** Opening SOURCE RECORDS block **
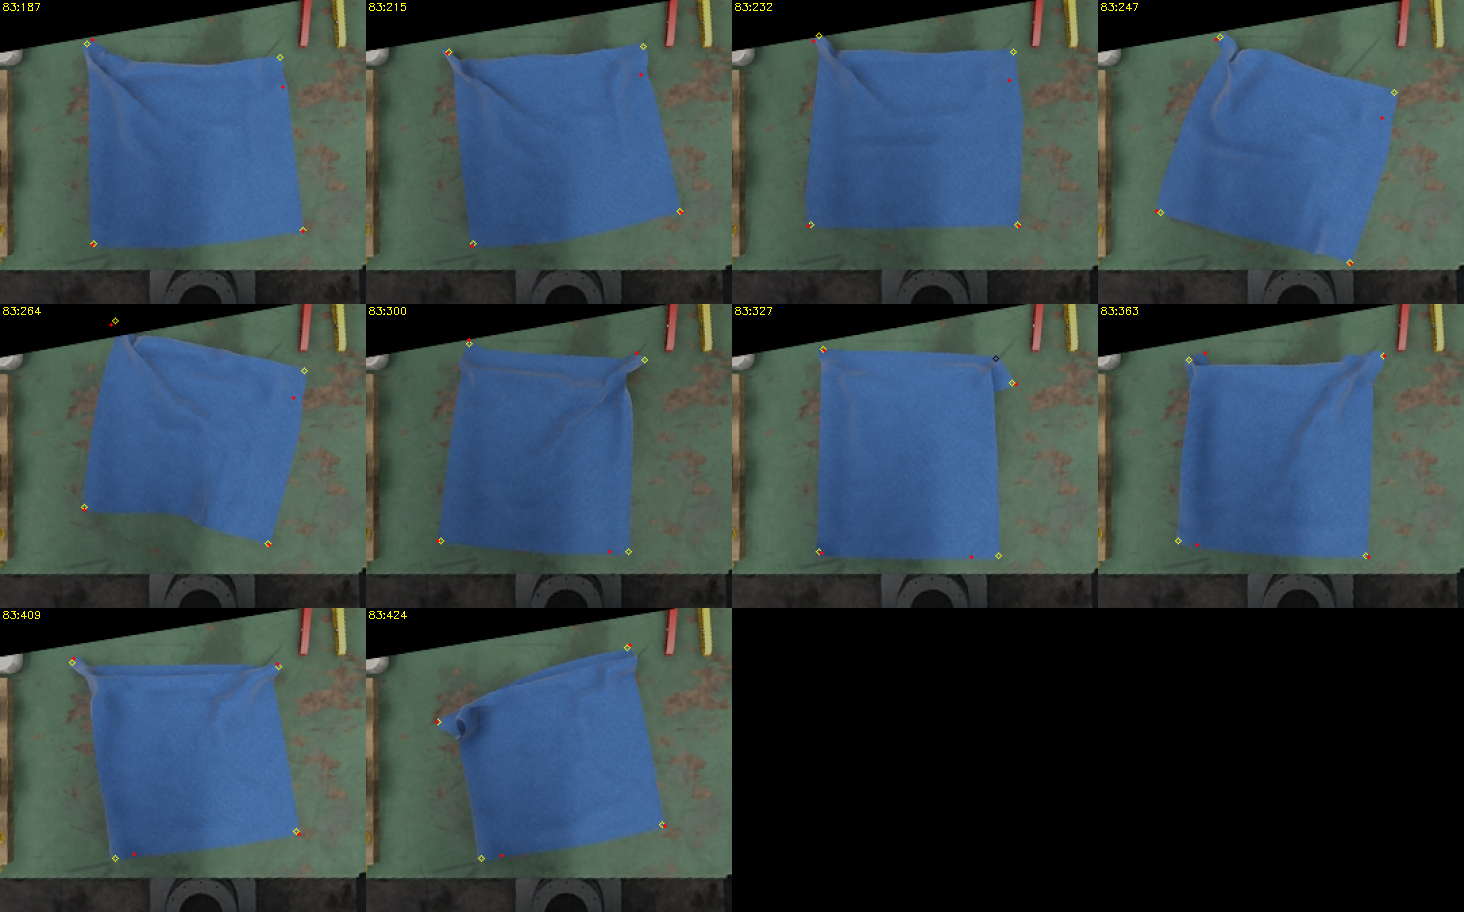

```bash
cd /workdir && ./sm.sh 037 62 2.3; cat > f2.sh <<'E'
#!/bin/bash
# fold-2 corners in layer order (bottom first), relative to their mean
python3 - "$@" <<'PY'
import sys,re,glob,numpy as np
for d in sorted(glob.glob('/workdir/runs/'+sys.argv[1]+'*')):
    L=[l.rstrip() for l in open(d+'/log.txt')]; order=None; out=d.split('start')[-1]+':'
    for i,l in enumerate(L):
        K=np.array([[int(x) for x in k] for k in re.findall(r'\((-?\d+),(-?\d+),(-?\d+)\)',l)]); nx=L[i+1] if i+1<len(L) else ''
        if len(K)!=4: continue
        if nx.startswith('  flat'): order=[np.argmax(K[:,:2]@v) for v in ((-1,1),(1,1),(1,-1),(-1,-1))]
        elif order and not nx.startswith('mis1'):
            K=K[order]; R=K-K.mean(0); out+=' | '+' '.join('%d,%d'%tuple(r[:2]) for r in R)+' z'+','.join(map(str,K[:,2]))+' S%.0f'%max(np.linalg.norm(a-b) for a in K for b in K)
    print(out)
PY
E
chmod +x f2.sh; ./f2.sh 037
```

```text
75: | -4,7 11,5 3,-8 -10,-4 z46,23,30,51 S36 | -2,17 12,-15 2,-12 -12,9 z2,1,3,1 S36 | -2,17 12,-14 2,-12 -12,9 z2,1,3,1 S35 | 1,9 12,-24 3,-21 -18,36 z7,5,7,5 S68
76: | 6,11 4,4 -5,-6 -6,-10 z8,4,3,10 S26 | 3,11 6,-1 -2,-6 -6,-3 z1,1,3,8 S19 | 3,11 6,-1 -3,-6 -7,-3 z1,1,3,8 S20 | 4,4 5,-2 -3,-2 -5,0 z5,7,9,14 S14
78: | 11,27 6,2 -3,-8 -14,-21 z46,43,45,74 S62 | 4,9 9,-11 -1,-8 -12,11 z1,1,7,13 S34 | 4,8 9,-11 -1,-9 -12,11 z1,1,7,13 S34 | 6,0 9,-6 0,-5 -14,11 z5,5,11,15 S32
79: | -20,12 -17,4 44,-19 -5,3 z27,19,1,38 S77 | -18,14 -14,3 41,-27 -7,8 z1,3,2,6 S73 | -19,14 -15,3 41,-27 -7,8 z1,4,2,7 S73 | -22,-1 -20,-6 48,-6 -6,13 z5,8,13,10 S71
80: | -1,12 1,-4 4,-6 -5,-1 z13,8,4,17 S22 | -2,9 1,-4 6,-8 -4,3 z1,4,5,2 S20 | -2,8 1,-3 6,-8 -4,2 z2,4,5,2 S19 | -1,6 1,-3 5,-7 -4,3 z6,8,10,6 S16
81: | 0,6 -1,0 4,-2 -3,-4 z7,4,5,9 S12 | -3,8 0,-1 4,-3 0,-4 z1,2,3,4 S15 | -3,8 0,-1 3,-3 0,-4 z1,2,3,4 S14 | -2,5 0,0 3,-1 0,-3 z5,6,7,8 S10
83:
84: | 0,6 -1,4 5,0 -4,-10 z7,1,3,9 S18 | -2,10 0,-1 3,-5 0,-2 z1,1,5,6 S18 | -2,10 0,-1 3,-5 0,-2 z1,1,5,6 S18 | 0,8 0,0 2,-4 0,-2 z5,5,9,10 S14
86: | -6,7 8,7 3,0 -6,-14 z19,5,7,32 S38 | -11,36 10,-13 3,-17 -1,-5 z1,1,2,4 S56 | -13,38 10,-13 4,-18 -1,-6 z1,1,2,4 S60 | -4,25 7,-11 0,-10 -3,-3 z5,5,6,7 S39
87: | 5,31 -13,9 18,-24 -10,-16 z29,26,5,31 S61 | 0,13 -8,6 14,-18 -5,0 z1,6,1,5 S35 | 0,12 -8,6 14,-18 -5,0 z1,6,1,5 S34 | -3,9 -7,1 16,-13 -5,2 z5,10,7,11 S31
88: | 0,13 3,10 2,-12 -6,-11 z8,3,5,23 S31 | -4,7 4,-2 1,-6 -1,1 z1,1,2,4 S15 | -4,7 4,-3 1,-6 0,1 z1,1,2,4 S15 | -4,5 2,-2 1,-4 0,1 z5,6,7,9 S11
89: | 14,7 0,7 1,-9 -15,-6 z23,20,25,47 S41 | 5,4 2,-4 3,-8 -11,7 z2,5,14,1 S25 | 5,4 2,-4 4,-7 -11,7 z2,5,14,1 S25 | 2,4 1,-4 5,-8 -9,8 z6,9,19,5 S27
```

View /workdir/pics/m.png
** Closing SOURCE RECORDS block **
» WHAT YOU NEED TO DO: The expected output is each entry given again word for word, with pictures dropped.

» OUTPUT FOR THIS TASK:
```bash
cd /workdir && ./sm.sh 037 62 2.3; cat > f2.sh <<'E'
#!/bin/bash
# fold-2 corners in layer order (bottom first), relative to their mean
python3 - "$@" <<'PY'
import sys,re,glob,numpy as np
for d in sorted(glob.glob('/workdir/runs/'+sys.argv[1]+'*')):
    L=[l.rstrip() for l in open(d+'/log.txt')]; order=None; out=d.split('start')[-1]+':'
    for i,l in enumerate(L):
        K=np.array([[int(x) for x in k] for k in re.findall(r'\((-?\d+),(-?\d+),(-?\d+)\)',l)]); nx=L[i+1] if i+1<len(L) else ''
        if len(K)!=4: continue
        if nx.startswith('  flat'): order=[np.argmax(K[:,:2]@v) for v in ((-1,1),(1,1),(1,-1),(-1,-1))]
        elif order and not nx.startswith('mis1'):
            K=K[order]; R=K-K.mean(0); out+=' | '+' '.join('%d,%d'%tuple(r[:2]) for r in R)+' z'+','.join(map(str,K[:,2]))+' S%.0f'%max(np.linalg.norm(a-b) for a in K for b in K)
    print(out)
PY
E
chmod +x f2.sh; ./f2.sh 037
```

```text
75: | -4,7 11,5 3,-8 -10,-4 z46,23,30,51 S36 | -2,17 12,-15 2,-12 -12,9 z2,1,3,1 S36 | -2,17 12,-14 2,-12 -12,9 z2,1,3,1 S35 | 1,9 12,-24 3,-21 -18,36 z7,5,7,5 S68
76: | 6,11 4,4 -5,-6 -6,-10 z8,4,3,10 S26 | 3,11 6,-1 -2,-6 -6,-3 z1,1,3,8 S19 | 3,11 6,-1 -3,-6 -7,-3 z1,1,3,8 S20 | 4,4 5,-2 -3,-2 -5,0 z5,7,9,14 S14
78: | 11,27 6,2 -3,-8 -14,-21 z46,43,45,74 S62 | 4,9 9,-11 -1,-8 -12,11 z1,1,7,13 S34 | 4,8 9,-11 -1,-9 -12,11 z1,1,7,13 S34 | 6,0 9,-6 0,-5 -14,11 z5,5,11,15 S32
79: | -20,12 -17,4 44,-19 -5,3 z27,19,1,38 S77 | -18,14 -14,3 41,-27 -7,8 z1,3,2,6 S73 | -19,14 -15,3 41,-27 -7,8 z1,4,2,7 S73 | -22,-1 -20,-6 48,-6 -6,13 z5,8,13,10 S71
80: | -1,12 1,-4 4,-6 -5,-1 z13,8,4,17 S22 | -2,9 1,-4 6,-8 -4,3 z1,4,5,2 S20 | -2,8 1,-3 6,-8 -4,2 z2,4,5,2 S19 | -1,6 1,-3 5,-7 -4,3 z6,8,10,6 S16
81: | 0,6 -1,0 4,-2 -3,-4 z7,4,5,9 S12 | -3,8 0,-1 4,-3 0,-4 z1,2,3,4 S15 | -3,8 0,-1 3,-3 0,-4 z1,2,3,4 S14 | -2,5 0,0 3,-1 0,-3 z5,6,7,8 S10
83:
84: | 0,6 -1,4 5,0 -4,-10 z7,1,3,9 S18 | -2,10 0,-1 3,-5 0,-2 z1,1,5,6 S18 | -2,10 0,-1 3,-5 0,-2 z1,1,5,6 S18 | 0,8 0,0 2,-4 0,-2 z5,5,9,10 S14
86: | -6,7 8,7 3,0 -6,-14 z19,5,7,32 S38 | -11,36 10,-13 3,-17 -1,-5 z1,1,2,4 S56 | -13,38 10,-13 4,-18 -1,-6 z1,1,2,4 S60 | -4,25 7,-11 0,-10 -3,-3 z5,5,6,7 S39
87: | 5,31 -13,9 18,-24 -10,-16 z29,26,5,31 S61 | 0,13 -8,6 14,-18 -5,0 z1,6,1,5 S35 | 0,12 -8,6 14,-18 -5,0 z1,6,1,5 S34 | -3,9 -7,1 16,-13 -5,2 z5,10,7,11 S31
88: | 0,13 3,10 2,-12 -6,-11 z8,3,5,23 S31 | -4,7 4,-2 1,-6 -1,1 z1,1,2,4 S15 | -4,7 4,-3 1,-6 0,1 z1,1,2,4 S15 | -4,5 2,-2 1,-4 0,1 z5,6,7,9 S11
89: | 14,7 0,7 1,-9 -15,-6 z23,20,25,47 S41 | 5,4 2,-4 3,-8 -11,7 z2,5,14,1 S25 | 5,4 2,-4 4,-7 -11,7 z2,5,14,1 S25 | 2,4 1,-4 5,-8 -9,8 z6,9,19,5 S27
```

View /workdir/pics/m.png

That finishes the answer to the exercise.